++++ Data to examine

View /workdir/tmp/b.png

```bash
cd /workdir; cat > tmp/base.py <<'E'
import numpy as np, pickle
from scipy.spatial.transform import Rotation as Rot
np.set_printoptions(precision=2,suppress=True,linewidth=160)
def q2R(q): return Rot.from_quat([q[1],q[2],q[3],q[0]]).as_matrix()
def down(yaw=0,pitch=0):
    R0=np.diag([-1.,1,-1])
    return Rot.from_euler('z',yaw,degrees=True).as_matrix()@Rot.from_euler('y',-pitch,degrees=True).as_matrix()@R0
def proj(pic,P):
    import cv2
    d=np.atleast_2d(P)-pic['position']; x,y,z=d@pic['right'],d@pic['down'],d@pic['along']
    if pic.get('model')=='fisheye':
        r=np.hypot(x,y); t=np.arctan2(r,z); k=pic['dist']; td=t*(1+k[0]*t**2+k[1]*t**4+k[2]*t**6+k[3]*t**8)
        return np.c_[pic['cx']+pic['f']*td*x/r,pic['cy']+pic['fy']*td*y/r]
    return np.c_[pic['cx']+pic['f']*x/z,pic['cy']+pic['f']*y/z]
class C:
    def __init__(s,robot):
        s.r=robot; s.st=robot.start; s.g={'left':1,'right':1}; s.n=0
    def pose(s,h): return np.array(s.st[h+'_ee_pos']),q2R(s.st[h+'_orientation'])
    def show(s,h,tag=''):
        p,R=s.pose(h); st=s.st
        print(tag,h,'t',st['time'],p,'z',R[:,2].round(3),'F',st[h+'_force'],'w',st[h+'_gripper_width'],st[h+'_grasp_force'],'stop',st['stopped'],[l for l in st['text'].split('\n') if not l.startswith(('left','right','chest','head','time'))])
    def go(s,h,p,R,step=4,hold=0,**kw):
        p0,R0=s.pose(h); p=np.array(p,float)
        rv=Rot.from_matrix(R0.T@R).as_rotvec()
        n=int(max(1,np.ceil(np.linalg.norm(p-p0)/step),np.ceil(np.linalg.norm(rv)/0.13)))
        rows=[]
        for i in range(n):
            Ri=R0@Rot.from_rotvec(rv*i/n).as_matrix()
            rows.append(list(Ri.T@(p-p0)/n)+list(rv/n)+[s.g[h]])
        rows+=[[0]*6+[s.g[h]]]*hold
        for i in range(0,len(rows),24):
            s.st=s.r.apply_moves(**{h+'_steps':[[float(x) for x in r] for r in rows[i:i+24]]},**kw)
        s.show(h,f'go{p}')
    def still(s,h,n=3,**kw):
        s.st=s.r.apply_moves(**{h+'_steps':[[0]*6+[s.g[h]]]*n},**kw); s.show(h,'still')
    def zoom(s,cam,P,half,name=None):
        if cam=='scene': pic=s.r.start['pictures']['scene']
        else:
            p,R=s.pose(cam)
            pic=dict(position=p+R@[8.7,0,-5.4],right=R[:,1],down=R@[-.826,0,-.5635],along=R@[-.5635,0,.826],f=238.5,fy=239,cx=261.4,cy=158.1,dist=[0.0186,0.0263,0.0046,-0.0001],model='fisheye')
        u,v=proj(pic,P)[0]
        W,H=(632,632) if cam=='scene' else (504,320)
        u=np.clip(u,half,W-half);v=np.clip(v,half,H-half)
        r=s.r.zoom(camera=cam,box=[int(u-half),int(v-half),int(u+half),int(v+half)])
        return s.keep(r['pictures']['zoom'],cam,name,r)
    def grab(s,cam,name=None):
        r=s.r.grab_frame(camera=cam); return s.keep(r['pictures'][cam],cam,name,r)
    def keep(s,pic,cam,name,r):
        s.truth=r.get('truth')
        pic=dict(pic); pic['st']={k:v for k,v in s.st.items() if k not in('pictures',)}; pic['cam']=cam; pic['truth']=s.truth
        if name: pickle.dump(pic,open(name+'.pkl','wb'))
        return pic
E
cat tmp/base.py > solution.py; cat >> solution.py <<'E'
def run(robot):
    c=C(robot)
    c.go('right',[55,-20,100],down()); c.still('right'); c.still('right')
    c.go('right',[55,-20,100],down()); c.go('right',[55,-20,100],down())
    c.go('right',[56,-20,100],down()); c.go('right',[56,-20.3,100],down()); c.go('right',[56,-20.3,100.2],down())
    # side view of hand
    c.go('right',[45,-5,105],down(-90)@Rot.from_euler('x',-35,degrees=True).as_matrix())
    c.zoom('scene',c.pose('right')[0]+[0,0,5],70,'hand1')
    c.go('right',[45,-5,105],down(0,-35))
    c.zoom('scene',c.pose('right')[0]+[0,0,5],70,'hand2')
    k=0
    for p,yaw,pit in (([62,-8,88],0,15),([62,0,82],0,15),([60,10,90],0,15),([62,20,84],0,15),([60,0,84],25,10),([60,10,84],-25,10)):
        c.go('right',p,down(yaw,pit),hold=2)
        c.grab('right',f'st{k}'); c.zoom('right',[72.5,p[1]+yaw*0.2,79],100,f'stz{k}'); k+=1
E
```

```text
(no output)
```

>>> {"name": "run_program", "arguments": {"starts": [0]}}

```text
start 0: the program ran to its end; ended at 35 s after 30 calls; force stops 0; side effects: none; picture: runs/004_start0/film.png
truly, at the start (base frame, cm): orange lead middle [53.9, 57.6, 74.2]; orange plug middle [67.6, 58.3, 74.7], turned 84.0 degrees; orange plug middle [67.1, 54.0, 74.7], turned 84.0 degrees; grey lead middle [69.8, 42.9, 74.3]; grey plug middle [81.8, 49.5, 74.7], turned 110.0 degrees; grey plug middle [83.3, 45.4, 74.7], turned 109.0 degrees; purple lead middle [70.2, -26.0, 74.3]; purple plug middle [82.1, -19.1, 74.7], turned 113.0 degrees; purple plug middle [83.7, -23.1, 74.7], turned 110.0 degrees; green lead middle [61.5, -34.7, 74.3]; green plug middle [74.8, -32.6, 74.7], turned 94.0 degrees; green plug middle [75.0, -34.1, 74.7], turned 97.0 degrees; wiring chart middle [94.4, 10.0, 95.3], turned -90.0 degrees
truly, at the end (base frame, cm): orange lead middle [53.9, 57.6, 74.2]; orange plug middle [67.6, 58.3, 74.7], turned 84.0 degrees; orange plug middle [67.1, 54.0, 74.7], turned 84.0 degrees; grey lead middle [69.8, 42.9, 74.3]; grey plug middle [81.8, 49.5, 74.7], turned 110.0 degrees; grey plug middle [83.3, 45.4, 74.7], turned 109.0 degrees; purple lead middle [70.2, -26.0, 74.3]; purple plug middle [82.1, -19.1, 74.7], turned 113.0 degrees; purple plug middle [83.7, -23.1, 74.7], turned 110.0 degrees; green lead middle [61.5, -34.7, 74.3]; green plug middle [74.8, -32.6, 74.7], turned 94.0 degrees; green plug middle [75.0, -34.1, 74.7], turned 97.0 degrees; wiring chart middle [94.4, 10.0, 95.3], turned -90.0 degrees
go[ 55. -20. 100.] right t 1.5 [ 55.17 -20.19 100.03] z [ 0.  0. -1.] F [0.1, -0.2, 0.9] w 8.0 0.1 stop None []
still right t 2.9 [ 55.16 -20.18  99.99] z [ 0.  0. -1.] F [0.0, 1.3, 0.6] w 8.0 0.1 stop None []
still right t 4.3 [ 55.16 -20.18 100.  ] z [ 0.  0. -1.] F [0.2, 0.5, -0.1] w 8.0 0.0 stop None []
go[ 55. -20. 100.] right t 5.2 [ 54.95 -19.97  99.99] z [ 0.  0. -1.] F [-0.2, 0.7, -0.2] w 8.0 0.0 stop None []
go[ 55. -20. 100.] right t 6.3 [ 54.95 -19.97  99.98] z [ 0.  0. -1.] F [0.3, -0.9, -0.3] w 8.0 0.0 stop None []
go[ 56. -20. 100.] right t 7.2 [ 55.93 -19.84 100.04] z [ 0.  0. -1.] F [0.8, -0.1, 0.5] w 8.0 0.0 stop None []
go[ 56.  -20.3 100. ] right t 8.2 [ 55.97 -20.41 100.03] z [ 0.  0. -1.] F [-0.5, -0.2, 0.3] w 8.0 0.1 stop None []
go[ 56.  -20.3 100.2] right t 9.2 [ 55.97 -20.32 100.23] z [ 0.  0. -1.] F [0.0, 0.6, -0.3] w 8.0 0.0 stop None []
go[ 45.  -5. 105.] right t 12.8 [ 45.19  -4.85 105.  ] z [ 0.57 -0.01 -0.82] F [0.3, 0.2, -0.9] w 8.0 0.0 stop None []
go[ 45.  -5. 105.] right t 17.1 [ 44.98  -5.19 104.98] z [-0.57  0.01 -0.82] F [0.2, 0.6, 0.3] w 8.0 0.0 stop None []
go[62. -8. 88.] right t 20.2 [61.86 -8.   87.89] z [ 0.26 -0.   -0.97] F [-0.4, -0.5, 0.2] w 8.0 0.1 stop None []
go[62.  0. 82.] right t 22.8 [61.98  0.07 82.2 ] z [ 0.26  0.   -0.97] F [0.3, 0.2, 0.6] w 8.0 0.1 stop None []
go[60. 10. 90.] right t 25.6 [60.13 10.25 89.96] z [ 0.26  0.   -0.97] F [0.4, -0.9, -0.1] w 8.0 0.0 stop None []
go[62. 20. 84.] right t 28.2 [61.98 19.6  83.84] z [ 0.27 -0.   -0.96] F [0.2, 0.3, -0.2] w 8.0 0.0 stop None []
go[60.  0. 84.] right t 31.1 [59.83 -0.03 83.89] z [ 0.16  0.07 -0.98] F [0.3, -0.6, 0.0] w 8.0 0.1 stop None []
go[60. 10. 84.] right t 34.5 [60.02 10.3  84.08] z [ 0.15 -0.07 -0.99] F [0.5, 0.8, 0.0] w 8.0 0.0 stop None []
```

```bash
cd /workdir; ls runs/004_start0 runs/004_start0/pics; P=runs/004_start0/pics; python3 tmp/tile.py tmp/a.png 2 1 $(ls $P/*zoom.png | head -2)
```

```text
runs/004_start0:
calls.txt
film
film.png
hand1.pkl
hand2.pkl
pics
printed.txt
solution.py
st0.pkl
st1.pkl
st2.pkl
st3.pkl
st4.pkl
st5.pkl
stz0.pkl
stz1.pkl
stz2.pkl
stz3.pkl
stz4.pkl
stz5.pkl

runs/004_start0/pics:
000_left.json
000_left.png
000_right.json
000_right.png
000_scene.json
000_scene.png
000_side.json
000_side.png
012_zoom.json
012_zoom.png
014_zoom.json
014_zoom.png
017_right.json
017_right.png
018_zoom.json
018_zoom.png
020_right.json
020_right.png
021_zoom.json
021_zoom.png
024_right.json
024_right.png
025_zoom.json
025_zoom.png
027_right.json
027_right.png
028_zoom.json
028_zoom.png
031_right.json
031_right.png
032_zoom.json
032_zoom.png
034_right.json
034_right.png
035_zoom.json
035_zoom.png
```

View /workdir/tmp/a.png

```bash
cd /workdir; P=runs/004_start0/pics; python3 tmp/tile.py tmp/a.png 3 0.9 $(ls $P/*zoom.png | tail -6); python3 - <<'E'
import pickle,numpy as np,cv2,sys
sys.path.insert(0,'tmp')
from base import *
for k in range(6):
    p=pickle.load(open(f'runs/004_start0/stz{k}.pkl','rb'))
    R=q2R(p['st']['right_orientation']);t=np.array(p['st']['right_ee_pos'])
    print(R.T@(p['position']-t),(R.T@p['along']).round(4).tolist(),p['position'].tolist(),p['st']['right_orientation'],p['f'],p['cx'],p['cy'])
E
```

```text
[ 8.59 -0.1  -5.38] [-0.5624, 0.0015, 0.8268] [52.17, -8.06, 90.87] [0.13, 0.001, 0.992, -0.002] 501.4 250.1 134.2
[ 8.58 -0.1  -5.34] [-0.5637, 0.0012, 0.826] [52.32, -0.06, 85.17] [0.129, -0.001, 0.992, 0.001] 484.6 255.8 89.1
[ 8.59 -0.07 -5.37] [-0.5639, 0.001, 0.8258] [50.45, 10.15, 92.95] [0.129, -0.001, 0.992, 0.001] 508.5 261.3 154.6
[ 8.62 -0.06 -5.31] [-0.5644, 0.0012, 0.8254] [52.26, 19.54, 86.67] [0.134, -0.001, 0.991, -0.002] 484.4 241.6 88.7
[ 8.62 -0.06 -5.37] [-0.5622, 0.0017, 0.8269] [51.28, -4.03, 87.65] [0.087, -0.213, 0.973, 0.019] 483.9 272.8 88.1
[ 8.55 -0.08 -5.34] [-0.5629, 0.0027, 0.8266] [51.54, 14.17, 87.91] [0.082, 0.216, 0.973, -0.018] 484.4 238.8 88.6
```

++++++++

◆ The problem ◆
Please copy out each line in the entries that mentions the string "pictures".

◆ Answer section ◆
        if cam=='scene': pic=s.r.start['pictures']['scene']
        return s.keep(r['pictures']['zoom'],cam,name,r)
        r=s.r.grab_frame(camera=cam); return s.keep(r['pictures'][cam],cam,name,r)
        pic=dict(pic); pic['st']={k:v for k,v in s.st.items() if k not in('pictures',)}; pic['cam']=cam; pic['truth']=s.truth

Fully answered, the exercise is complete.